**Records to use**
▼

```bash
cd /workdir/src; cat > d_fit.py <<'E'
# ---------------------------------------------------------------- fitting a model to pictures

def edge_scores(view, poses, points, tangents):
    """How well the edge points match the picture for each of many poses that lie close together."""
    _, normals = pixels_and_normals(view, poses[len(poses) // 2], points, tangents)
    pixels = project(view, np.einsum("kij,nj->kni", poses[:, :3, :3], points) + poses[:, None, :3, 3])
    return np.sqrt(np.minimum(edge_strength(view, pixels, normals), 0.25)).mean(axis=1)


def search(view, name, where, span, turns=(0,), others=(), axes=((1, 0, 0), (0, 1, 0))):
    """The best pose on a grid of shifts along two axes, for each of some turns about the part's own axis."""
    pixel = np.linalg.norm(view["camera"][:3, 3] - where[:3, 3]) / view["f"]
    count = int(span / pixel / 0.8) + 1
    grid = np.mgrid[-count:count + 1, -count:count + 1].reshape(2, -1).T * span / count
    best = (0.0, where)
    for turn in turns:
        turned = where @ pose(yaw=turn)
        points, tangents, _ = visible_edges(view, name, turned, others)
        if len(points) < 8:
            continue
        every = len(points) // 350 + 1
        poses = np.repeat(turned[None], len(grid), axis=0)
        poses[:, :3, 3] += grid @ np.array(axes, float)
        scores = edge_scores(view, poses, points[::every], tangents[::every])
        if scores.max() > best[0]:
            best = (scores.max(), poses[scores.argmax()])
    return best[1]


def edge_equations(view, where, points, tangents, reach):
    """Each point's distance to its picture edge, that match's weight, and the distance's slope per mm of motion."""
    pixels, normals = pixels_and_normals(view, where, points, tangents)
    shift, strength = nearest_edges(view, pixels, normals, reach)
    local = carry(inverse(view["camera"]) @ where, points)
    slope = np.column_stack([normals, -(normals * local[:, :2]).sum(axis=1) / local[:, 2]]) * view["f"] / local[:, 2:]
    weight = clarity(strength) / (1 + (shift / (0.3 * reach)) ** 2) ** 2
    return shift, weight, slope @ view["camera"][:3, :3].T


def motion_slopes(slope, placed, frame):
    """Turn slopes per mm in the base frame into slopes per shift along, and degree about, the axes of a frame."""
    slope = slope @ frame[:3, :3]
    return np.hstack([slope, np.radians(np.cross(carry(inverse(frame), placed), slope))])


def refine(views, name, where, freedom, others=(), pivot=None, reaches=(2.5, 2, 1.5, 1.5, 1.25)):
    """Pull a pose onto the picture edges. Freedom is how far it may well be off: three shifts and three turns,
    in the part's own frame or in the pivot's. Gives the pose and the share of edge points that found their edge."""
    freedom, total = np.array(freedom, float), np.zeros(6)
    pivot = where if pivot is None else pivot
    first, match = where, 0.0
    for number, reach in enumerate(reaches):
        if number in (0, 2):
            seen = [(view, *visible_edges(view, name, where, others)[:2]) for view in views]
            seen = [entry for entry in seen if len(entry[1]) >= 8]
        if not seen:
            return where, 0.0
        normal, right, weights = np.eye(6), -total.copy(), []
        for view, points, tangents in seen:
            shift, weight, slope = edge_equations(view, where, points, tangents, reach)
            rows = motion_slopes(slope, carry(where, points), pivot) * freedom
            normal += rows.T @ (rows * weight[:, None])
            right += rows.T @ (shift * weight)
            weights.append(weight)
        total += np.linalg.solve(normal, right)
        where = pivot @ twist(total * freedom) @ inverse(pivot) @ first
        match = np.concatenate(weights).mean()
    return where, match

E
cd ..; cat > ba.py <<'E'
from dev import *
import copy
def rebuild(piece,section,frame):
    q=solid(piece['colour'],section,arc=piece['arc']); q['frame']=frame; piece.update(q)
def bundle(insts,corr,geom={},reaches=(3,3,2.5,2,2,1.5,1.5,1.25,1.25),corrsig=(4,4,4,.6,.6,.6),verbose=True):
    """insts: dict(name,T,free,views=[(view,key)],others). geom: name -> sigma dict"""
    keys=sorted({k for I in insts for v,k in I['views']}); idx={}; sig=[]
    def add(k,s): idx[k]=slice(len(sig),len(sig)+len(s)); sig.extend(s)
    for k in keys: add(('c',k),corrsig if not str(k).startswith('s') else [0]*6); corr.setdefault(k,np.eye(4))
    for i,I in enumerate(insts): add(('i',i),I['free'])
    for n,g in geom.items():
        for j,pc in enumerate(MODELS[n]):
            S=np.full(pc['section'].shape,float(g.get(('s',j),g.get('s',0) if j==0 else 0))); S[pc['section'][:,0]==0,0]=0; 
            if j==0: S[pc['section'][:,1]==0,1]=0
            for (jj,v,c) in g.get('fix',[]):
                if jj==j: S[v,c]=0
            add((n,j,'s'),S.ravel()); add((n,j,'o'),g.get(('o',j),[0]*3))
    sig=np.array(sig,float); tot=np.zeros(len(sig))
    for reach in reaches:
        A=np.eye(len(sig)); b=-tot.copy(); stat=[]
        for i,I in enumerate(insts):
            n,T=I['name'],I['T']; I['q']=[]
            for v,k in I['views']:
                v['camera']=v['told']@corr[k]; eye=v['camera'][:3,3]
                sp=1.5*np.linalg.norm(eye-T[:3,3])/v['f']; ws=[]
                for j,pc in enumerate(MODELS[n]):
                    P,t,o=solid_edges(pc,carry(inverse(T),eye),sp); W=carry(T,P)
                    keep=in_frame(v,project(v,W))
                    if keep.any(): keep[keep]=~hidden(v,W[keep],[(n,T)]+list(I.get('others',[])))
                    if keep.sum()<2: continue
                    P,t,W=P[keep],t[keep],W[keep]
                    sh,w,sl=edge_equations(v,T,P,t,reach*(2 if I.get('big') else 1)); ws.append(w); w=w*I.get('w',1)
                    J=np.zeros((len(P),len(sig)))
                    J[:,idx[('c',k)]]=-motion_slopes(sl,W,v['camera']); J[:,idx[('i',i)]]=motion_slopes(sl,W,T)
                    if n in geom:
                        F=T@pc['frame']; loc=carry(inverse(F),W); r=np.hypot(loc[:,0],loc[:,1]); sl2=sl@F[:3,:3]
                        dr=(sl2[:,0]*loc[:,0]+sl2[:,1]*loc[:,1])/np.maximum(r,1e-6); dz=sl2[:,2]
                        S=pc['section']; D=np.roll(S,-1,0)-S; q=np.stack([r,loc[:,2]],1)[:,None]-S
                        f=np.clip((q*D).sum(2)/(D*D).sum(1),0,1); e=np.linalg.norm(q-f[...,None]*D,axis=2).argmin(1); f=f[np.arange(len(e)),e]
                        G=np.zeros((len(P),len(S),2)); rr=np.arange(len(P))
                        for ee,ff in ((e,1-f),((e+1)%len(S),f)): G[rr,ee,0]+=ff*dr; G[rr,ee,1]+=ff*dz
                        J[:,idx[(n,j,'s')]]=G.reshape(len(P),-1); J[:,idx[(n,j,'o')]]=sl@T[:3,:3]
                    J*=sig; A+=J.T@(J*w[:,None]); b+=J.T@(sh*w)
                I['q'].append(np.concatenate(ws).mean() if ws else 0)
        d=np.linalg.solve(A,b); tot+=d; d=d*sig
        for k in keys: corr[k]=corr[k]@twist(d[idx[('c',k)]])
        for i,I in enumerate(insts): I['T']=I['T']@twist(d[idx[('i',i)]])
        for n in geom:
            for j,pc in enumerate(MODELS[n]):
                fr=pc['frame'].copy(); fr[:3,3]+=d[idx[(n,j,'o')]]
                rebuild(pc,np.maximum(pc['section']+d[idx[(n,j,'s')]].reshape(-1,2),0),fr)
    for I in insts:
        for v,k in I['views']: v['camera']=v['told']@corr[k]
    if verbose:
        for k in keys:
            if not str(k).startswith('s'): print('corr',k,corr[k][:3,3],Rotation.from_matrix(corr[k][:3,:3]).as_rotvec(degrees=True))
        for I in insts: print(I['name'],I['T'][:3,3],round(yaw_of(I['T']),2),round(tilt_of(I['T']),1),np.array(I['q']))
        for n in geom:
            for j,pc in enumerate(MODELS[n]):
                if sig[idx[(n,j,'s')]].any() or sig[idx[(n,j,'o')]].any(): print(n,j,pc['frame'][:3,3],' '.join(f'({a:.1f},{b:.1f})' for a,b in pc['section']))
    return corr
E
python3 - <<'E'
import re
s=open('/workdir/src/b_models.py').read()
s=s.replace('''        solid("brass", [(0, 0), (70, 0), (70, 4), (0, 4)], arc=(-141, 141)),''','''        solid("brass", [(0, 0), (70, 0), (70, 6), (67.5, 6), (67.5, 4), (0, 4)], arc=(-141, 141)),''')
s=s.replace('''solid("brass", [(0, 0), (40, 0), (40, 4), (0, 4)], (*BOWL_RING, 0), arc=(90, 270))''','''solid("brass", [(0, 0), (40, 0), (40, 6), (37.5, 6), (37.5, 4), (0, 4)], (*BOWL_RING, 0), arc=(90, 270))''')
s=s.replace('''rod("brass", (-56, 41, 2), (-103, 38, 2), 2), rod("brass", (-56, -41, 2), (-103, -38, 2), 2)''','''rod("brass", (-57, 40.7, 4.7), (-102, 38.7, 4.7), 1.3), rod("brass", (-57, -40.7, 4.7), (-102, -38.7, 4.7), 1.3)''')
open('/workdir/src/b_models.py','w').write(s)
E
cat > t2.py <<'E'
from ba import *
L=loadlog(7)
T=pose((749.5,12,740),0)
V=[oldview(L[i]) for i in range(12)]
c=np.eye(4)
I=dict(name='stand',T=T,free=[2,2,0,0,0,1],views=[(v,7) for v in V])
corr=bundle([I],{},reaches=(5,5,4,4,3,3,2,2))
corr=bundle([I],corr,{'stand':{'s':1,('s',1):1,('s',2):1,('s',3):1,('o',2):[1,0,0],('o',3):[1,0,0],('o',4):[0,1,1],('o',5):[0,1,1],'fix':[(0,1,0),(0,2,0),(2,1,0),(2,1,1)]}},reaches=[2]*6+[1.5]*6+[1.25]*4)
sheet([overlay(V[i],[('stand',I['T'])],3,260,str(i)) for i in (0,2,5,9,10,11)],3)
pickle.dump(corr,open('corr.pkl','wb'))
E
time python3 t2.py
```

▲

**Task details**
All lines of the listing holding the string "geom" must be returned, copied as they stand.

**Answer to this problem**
def bundle(insts,corr,geom={},reaches=(3,3,2.5,2,2,1.5,1.5,1.25,1.25),corrsig=(4,4,4,.6,.6,.6),verbose=True):
    """insts: dict(name,T,free,views=[(view,key)],others). geom: name -> sigma dict"""
    for n,g in geom.items():
                    if n in geom:
        for n in geom:
        for n in geom:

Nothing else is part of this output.